Long-memory Gaussian processes governed by generalized Fokker-Planck equations

TL;DR

This paper introduces a new Gaussian process governed by a generalized Fokker-Planck equation with fractional derivatives, exhibiting long-range dependence and extending previous models involving fractional and time-changed processes.

Contribution

It proposes a novel Gaussian process model driven by a generalized fractional Fokker-Planck equation, not based on random time-changes, and explores its properties and extensions.

Findings

The process is Gaussian with long-range dependence in the stationary case.

The model extends existing fractional and time-changed processes.

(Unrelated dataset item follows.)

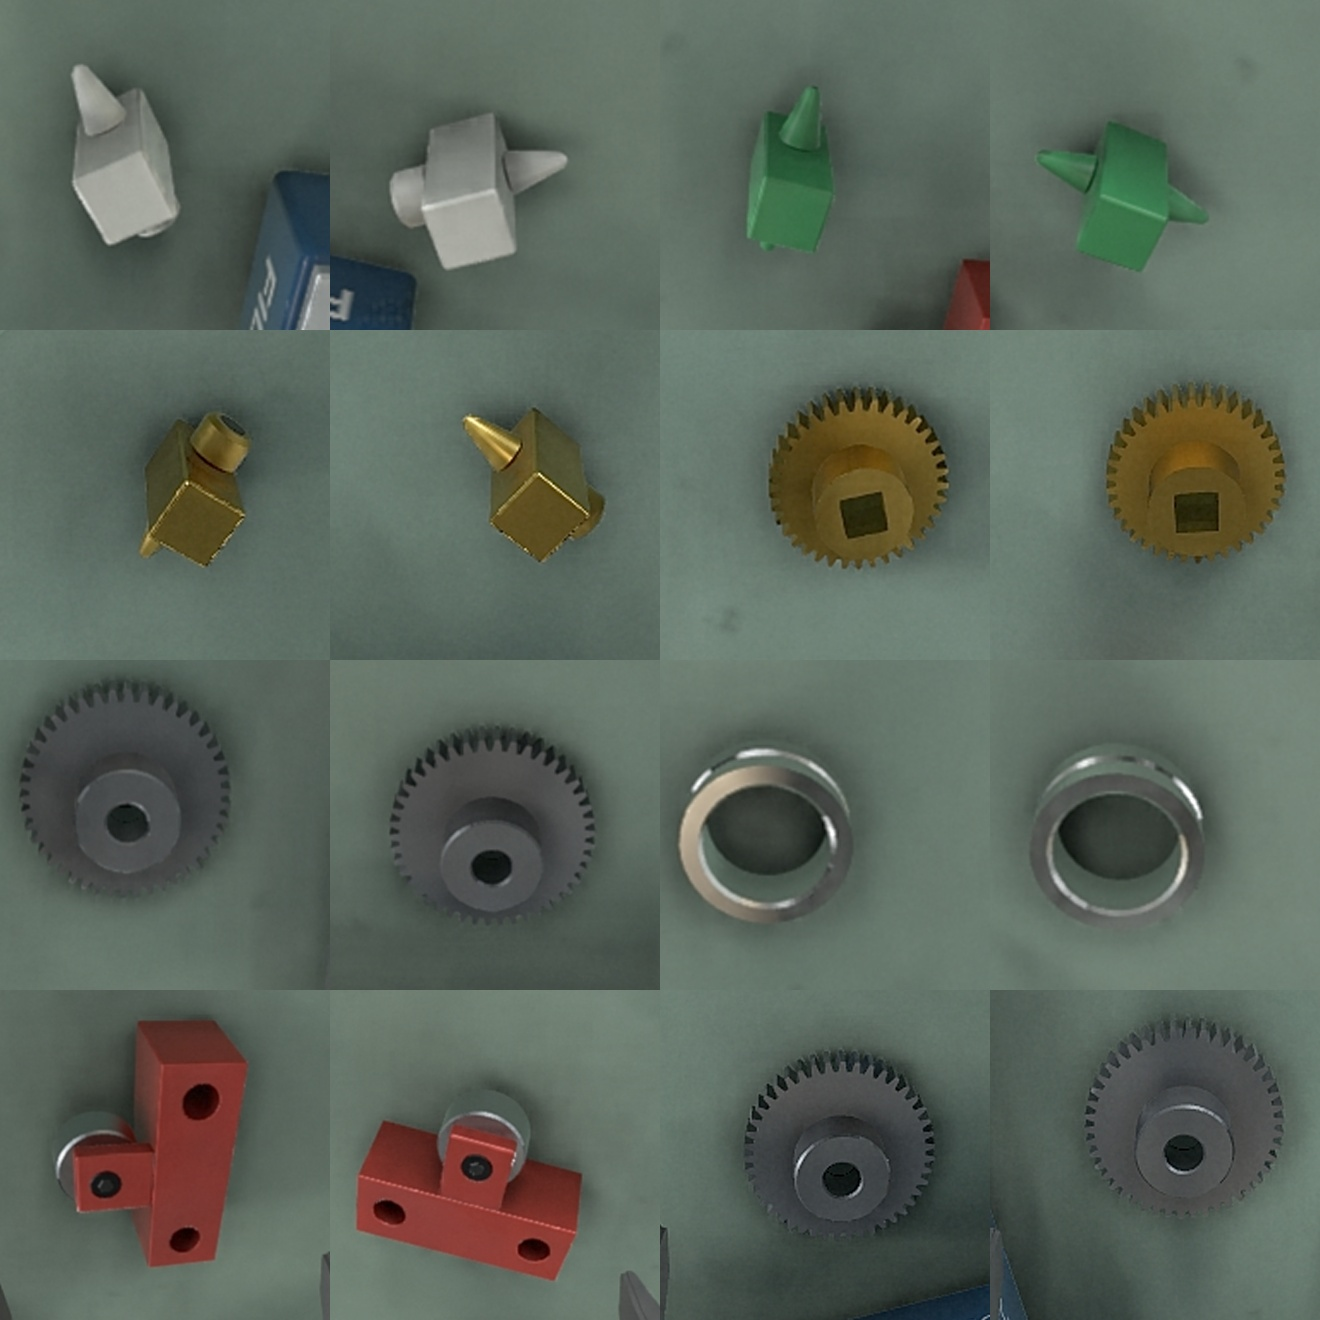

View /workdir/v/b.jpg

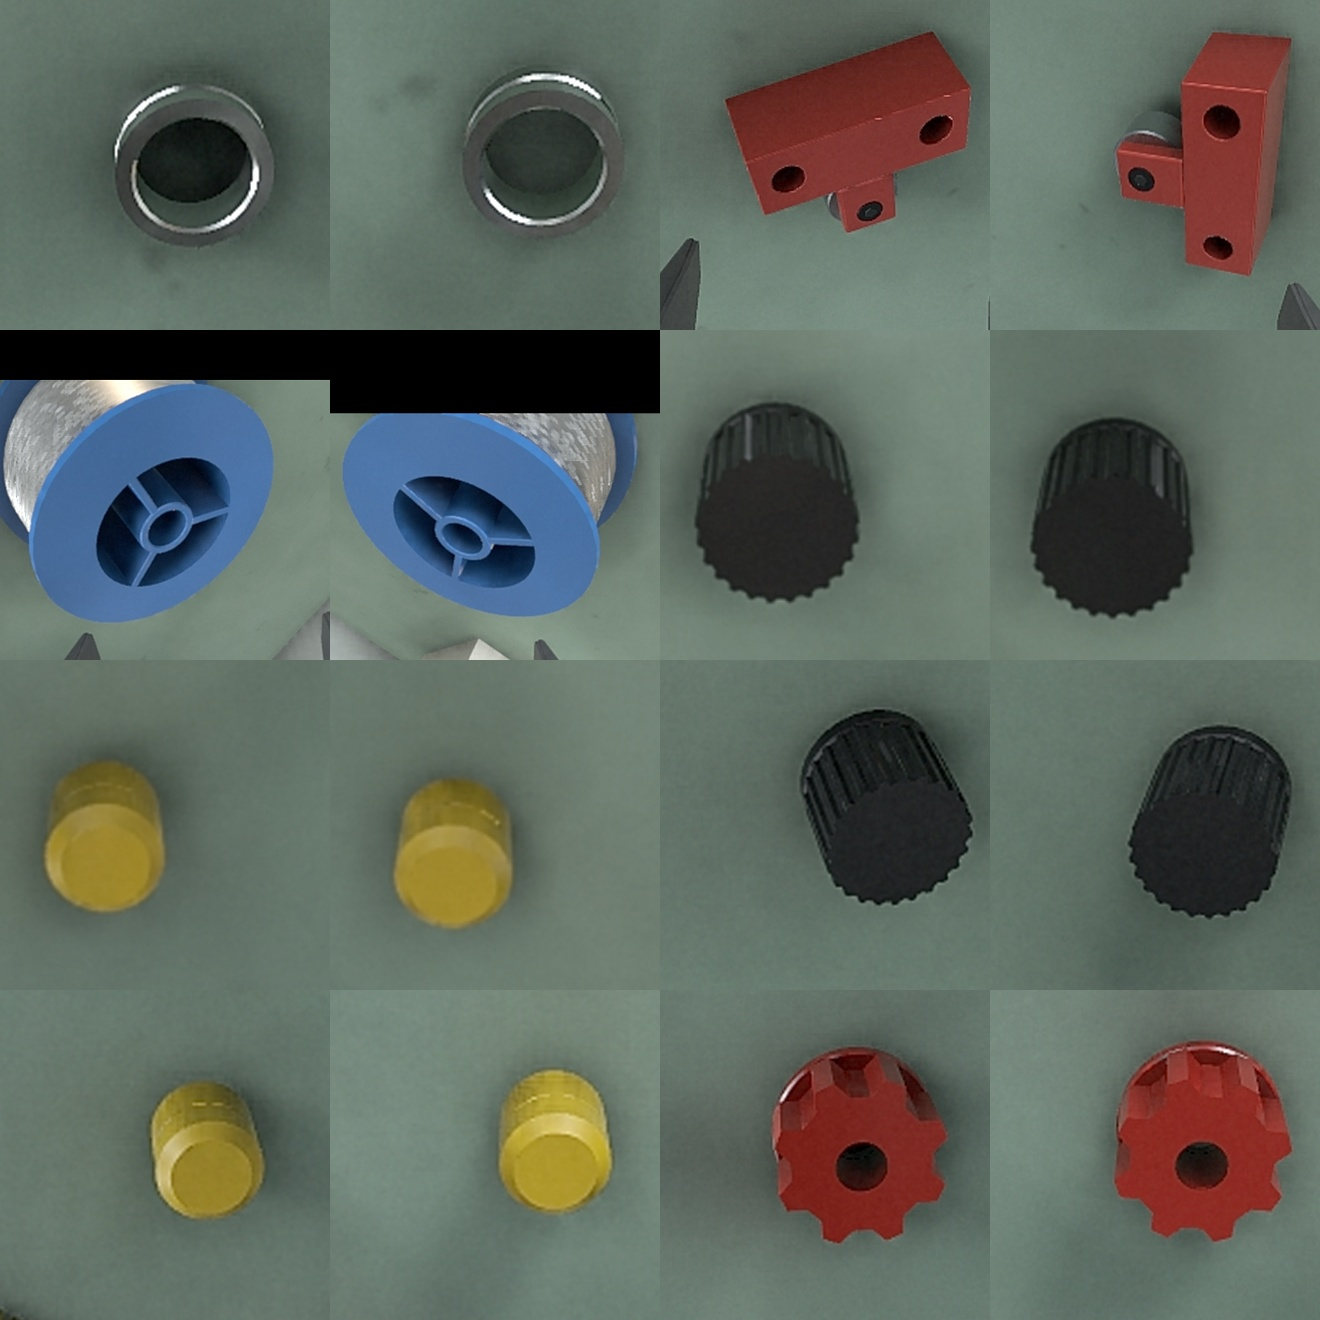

It introduces a new fractional differential operator in the Fokker-Planck framework.

Abstract

It is well-known that the transition function of the Ornstein-Uhlenbeck process solves the Fokker-Planck equation. This standard setting has been recently generalized in different directions, for example, by considering the so-called $\alpha $-stable driven Ornstein-Uhlenbeck, or by time-changing the original process with an inverse stable subordinator. In both cases, the corresponding partial differential equations involve fractional derivatives (of Riesz and Riemann-Liouville types, respectively) and the solution is not Gaussian. We consider here a new model, which cannot be expressed by a random time-change of the original process: we start by a Fokker-Planck equation (in Fourier space) with the time-derivative replaced by a new fractional differential operator. The resulting process is Gaussian and, in the stationary case, exhibits a long-range dependence. Moreover, we consider further extensions, by means of the so-called convolution-type derivative.